Complications dermatologiques
Complications infectieuses
Il s’agit de parasitoses cutanées telles que la gale, de mycoses (les dermatophyties et les intertrigos macérés). Les complications bactériennes sont relativement fréquentes avec une augmentation de la fréquence (multipliées par 5 en 10 ans). Le tableau clinique est à type d’érysipèle ou de cellulite.
Dyschromies :
Les hyper pigmentations par contraste siègent aux régions péri-oculaires, péri-buccales et à la face dorsale des doigts et motivent rarement la consultation (8/425 à l’IHS). Par contre,l’ochronose exogène (“thiéré” en wolof qui est une langue locale) est plus fréquente et au-delà de toute ressource thérapeutique.

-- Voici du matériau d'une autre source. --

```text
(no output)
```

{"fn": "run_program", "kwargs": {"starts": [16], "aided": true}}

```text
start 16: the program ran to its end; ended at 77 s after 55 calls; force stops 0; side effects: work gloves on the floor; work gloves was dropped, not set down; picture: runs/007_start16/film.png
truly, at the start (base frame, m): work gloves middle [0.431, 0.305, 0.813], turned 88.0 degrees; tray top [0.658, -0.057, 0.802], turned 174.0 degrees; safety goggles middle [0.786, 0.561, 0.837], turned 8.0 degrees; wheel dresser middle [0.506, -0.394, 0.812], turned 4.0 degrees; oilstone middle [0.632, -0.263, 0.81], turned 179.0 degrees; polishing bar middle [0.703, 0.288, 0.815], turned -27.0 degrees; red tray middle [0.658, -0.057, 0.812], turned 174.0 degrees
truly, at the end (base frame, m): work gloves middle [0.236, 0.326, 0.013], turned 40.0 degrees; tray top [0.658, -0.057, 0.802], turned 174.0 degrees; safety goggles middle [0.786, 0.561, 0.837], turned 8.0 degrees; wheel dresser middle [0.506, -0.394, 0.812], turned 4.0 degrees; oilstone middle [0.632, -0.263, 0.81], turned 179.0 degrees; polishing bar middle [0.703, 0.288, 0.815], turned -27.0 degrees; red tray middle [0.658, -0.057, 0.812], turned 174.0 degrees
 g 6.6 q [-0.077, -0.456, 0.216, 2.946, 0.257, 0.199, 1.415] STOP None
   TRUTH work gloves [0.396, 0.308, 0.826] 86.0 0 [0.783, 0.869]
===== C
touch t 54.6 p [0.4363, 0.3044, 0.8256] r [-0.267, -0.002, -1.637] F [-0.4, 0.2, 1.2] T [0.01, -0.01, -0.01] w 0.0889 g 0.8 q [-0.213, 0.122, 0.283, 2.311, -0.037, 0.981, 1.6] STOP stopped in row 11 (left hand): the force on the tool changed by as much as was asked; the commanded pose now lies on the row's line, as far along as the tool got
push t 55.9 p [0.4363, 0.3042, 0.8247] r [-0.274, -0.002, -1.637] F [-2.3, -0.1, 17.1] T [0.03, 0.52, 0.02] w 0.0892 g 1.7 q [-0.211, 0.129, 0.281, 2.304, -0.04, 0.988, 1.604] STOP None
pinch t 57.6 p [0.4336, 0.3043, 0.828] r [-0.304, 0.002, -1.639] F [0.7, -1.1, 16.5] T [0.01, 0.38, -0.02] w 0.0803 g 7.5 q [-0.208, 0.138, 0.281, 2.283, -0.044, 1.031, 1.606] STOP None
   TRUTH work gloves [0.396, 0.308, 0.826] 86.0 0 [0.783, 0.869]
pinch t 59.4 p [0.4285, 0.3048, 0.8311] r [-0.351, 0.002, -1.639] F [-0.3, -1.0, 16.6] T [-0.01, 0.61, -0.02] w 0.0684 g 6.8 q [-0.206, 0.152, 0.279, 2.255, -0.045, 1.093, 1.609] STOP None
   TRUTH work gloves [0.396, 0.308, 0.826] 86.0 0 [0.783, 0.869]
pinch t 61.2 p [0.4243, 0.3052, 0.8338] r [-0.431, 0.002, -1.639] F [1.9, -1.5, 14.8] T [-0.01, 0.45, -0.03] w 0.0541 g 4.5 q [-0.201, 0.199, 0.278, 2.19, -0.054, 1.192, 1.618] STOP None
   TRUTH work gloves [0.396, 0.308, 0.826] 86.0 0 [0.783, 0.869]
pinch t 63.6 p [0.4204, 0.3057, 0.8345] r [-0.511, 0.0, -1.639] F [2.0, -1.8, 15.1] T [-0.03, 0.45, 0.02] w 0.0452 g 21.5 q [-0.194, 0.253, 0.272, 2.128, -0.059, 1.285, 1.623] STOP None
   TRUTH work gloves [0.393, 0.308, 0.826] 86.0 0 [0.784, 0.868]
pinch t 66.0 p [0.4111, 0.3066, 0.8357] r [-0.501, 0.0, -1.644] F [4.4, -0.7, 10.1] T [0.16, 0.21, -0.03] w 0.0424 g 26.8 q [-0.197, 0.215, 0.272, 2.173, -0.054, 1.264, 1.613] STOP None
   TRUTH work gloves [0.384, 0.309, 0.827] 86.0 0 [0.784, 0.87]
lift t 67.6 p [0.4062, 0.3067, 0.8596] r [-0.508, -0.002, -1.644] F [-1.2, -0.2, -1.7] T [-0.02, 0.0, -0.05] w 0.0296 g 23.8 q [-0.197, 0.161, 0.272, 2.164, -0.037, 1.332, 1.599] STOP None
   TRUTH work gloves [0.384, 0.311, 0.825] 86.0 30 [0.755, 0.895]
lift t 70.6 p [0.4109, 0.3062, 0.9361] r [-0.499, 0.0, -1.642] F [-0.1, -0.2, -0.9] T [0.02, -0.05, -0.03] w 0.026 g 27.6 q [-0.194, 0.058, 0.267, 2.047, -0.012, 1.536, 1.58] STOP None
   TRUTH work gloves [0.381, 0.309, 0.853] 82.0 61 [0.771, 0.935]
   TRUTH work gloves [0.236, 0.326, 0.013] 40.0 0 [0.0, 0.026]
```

D’autres types de lésions sont représentées par les éruptions « lupus-like » qui réalisent des lésions papuleuses photo-distribuées observées avec les produits à base d’hydroquinone.
Acnés cortico-induites :
Différentes de l’acné vulgaire par le caractère monomorphe des lésions.
Etats poikilodermiques :
Ils siégent à la base du cou et ont été décrits par Marchand depuis 1975.
Eczémas de contact :
Ils réalisent un tableau de dermite sèche desquamative. Ils sont observés avec les produits contenant de l’hydroquinone ou du mercure. Leurs sièges sont les zones photo-exposées et les grands plis.
Dermites caustiques :
Vergetures
Elles sont fréquentes, étendues,atrophiques et pigmentées mais motivent rarement la consultation.
Hypertrichoses
C’est l’augmentation de la pilosité. Elles siègent à la face et sont observées avec les produits à base de corticoïdes.
Autres dermatoses :
Ichtyose prétibiale (16%à l’IHS) On peut noter par ailleurs, une modification de l’aspect de certaines dermatoses telles que la lèpre, entraînant un retard diagnostic considérable après l’installation des séquelles neurologiqules.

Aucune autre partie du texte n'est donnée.